California Supreme Court Decision Closes the Door to California Lawsuits Against Dissolved Foreign Corporations

In a decision of considerable importance to insurers, the California Supreme Court in Greb v. Diamond International Corporation, Case No. S18365 (February 21, 2013), unanimously held that California’s corporate survival statute, Corporations Code § 2010, has no application to a corporation formed under the laws of another state.

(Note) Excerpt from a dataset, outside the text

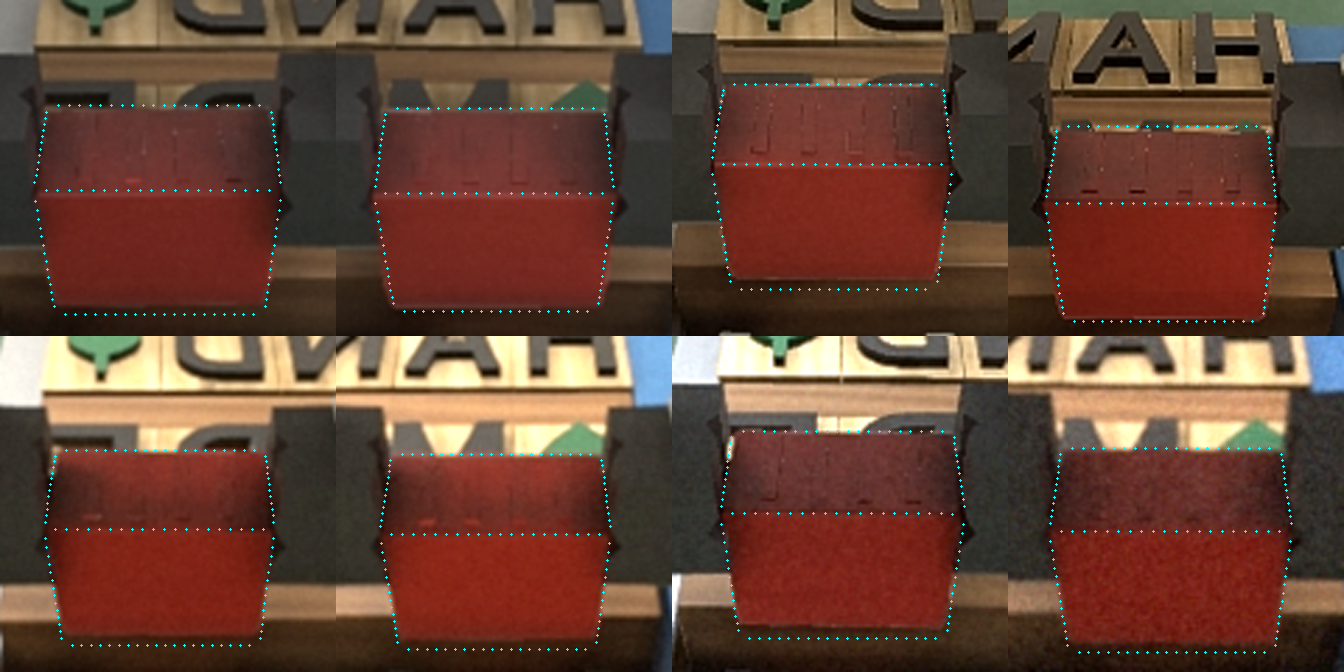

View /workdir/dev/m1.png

A corporate survival statute defines the capacity of a corporation to sue or be sued after it has dissolved and ceased transacting business. Under the laws of many other states, a corporation’s capacity to sue or be sued expires after a prescribed period of time. See, e.g., Delaware - 8 Del. C. § 278 (three years);Illinois - 805 ILCS § 5/12.80 (five years); Michigan - Mich. Comp. Laws §§ 450.1841a, 450.1842a (one year). A lawsuit filed outside of the survival period may be subject to dismissal. See, e.g., Eiche v. Blankenau, 570 N.W. 2d 190 (Neb. 1997); Kradel v. Piper Indus., Inc., 60 S.W. 3d 744 (Tenn. 2001). In contrast with other states, California’s survival statute allows a dissolved corporation to be sued indefinitely. Cal. Corp. Code §2010, subd. (a) (“A corporation which is dissolved nevertheless continues to exist for the purpose of . . . defending actions by or against it and enabling it to. . . discharge obligations ...”)

Earlier California decisions had held that foreign corporations, which once transacted business in California, are subject to California’s survival statute to the same extent as domestic corporations. North American Asbestos Corp. v. Superior Court, 180 Cal. App. 3d 902 (1986); see also Penasquitos, Inc. v. Superior Court, 53 Cal. 3d 1180, 1188 (1991). Thus, for instance, a dissolved Delaware corporation, whose capacity to be sued in its home state may have expired three years post-dissolution, was subject to suit in California even 20 or 30 years later.

Though such suits are nominally against the dissolved corporation, it is generally true that the only remaining corporate asset to which a plaintiff can look to satisfy a claimed liability is an insurance policy issued years before. Thus, it is the insurance company that commonly bears the entire obligation of defending the lawsuit and paying any adverse judgment.

This issue has commonly arisen in the context of asbestos litigation, where many potential corporate defendants have elected to wind up and dissolve in the face of insurmountable liability. Greb’s unanimous holding means that lawsuits in California against dissolved foreign corporations may be subject to dismissal, if filed after the corporation’s capacity to be sued has expired under the survival statute of the state where the corporation was formed.